Eat | Read with Kristen Iskandrian

What I’ve been eating:
Honestly, the best thing I ate this week was the fried chicken I picked up at Publix last night in the waning ice storm. Schools were closed yesterday, so all of us were home, and Brian took the girls to see that movie about Paddington, quite possibly called Paddington, and I stayed put to work and organize our tax stuff. I ate a real breakfast but otherwise nibbled absentmindedly for the rest of the day, and before we knew it, it was 5pm. I recommend visiting Publix during an Alabama (read: not very serious) ice storm.

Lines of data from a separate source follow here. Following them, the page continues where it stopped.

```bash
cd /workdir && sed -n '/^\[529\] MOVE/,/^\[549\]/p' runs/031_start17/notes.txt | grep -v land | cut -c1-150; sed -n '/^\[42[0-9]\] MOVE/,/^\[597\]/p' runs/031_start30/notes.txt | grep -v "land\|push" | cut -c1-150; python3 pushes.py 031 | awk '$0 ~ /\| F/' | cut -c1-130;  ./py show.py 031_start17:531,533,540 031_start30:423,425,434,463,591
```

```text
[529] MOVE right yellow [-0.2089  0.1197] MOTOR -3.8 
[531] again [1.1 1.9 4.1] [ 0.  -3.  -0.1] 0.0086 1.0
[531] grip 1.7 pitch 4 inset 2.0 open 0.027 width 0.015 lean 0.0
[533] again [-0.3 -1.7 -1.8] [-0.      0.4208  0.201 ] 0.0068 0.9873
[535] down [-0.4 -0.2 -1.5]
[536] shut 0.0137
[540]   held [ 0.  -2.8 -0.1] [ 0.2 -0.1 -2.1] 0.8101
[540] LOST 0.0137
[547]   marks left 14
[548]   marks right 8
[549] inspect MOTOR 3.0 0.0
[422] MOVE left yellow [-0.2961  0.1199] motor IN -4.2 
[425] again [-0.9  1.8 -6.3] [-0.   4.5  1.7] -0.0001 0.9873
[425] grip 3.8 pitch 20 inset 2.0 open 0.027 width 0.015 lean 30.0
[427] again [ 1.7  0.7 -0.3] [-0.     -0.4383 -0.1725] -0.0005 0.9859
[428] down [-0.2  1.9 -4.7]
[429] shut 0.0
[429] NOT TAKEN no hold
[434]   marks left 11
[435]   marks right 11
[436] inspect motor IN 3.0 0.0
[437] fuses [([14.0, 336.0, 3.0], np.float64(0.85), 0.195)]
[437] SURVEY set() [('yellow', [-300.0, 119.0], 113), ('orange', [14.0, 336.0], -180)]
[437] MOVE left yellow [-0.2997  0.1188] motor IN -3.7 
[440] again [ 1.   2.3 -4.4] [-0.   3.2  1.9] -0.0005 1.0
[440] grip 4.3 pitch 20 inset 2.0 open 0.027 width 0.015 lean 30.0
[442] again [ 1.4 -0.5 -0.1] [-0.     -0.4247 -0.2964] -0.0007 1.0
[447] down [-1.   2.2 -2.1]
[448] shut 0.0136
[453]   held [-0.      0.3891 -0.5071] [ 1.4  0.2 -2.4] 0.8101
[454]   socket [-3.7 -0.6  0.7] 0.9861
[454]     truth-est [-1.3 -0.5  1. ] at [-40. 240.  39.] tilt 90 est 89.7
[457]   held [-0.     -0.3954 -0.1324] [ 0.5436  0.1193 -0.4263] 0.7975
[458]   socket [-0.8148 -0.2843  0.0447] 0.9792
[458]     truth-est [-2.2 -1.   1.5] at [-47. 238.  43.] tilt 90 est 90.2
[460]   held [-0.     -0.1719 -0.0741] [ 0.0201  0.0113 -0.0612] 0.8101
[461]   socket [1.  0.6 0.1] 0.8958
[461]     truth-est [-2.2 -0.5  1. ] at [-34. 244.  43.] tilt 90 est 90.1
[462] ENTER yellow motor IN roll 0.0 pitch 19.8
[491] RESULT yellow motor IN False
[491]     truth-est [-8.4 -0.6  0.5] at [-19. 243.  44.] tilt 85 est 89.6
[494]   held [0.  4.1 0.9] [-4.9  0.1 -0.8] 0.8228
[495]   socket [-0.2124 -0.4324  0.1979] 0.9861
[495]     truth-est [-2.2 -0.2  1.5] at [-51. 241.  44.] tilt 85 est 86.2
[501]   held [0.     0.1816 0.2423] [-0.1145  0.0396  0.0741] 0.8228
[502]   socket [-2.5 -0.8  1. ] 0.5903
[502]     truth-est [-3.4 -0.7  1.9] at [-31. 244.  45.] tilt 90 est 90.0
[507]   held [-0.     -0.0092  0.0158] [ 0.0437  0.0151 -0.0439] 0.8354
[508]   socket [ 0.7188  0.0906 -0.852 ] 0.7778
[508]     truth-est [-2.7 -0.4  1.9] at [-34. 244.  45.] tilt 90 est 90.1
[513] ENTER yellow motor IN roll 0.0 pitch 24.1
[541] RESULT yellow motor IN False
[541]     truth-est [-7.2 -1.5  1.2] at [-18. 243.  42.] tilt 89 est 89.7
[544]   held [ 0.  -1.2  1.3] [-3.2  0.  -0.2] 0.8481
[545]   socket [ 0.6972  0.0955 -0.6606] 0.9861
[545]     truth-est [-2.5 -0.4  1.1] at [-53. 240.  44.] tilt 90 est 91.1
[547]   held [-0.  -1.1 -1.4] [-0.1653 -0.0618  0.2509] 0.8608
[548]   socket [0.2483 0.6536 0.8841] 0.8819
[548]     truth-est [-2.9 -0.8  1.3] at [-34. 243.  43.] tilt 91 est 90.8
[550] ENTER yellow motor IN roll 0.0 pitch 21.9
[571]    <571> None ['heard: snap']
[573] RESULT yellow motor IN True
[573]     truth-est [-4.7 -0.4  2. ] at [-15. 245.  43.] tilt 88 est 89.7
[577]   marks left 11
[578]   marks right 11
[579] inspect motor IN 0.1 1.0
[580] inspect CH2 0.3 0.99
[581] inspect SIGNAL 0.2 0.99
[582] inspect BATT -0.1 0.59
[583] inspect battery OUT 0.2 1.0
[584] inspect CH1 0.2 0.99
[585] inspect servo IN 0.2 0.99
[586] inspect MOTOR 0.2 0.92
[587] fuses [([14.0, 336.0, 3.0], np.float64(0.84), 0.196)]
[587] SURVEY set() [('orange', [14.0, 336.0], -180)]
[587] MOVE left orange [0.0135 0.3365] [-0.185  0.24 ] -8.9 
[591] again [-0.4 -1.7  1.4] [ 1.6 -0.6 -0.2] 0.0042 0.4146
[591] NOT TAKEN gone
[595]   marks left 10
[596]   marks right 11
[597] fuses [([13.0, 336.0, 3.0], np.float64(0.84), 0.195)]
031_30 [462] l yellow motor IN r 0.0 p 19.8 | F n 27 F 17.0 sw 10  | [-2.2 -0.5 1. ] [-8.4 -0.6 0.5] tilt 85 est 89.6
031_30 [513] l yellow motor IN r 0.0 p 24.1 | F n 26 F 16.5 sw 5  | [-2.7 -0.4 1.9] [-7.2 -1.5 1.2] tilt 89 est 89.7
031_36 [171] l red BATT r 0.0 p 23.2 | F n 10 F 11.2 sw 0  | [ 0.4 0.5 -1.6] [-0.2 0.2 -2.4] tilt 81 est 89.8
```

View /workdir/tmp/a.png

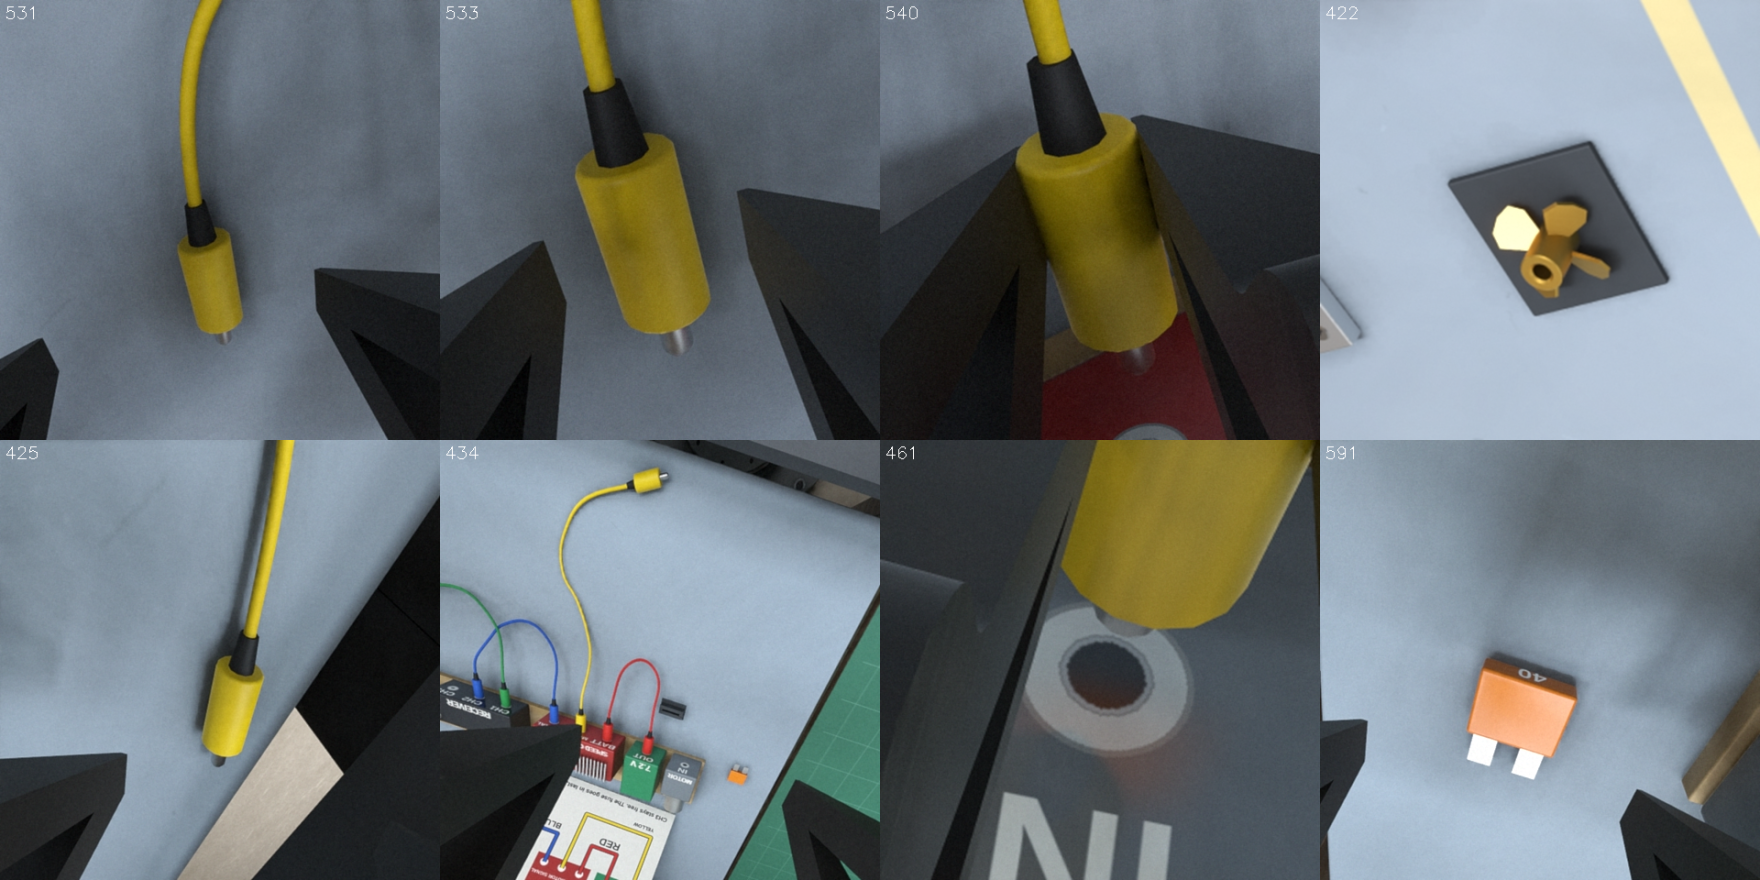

There were only a few other shoppers there and everyone seemed to be in a good mood. The chicken was gratuitously breaded, as fried chicken should be, and maybe it had been sitting under the lamp a little too long, but none of us complained.
Currently I’m the one who’s been sitting under the lamp too long, here at the Dominican Salon. The women think I’m nuts for always bringing my computer. It’s actually a very good place to do work. The dryer is loud and hot, so there’s a sensory deprivation kind of thing going on, where you can’t hear or feel anything else. After a while the metal clips attaching the curlers to my head start to pull and burn, but you work against it, sort of pushing into the pain. I sometimes imagine that the metal and my computer and the heat are conspiring as a kind of weather system to plant inside of me a new and special kind of cancer. After the dryer—it takes me an hour or more under there—there is the blow dry portion of the program, its gusting heat and Trina’s yanking brush like two modes of artillery at once. All of this to get my ethnic hair to look more or less “regular,” and yes, I’ve spent a lot of time in the Dominican salon wondering why I put myself through it. The answer is that, in spite of the pain, or maybe because of it, I enjoy it. I like being there. I like listening to the women talk. I like the blaring synth, vaguely Christian-sounding Spanish pop songs that the older employees know all the words to. I like the Spanish soap operas on mute. I like the silent camaraderie of the other women in there.
What I’ve been reading:
Speaking of pain, and heat: this week I read Sarah Gerard’s BINARY STAR, which I found to be as dazzling and gutting as so many reviews have promised. Gerard’s prose is razor-sharp; I actually had the sensation of being gently sliced into as I read. You know a bodily experience is being rendered well when you can feel it in the corresponding parts of your own body. Gerard’s protagonist’s anorexia, bulimia, and addiction to drugstore fat-burners and laxatives made me taste metal, ketones, and smoke. There is a marvelous tension between the delicacy of these topics and the austere forthrightness of Gerard’s delivery. What’s particularly impressive to me is how innovatively she uses the motifs of astrophysics to transcend not only the physical bodies of her characters, and not only their psychic and spiritual agonies and agendas, but also the very idea of what a metaphor can be and do. The behavior of the stars and the behavior of the characters trail after one another, as though the narrator and John are receiving their instructions from the heavens themselves, as though we, as humans, are carrying out patterns that have been inscribed in space since the beginning.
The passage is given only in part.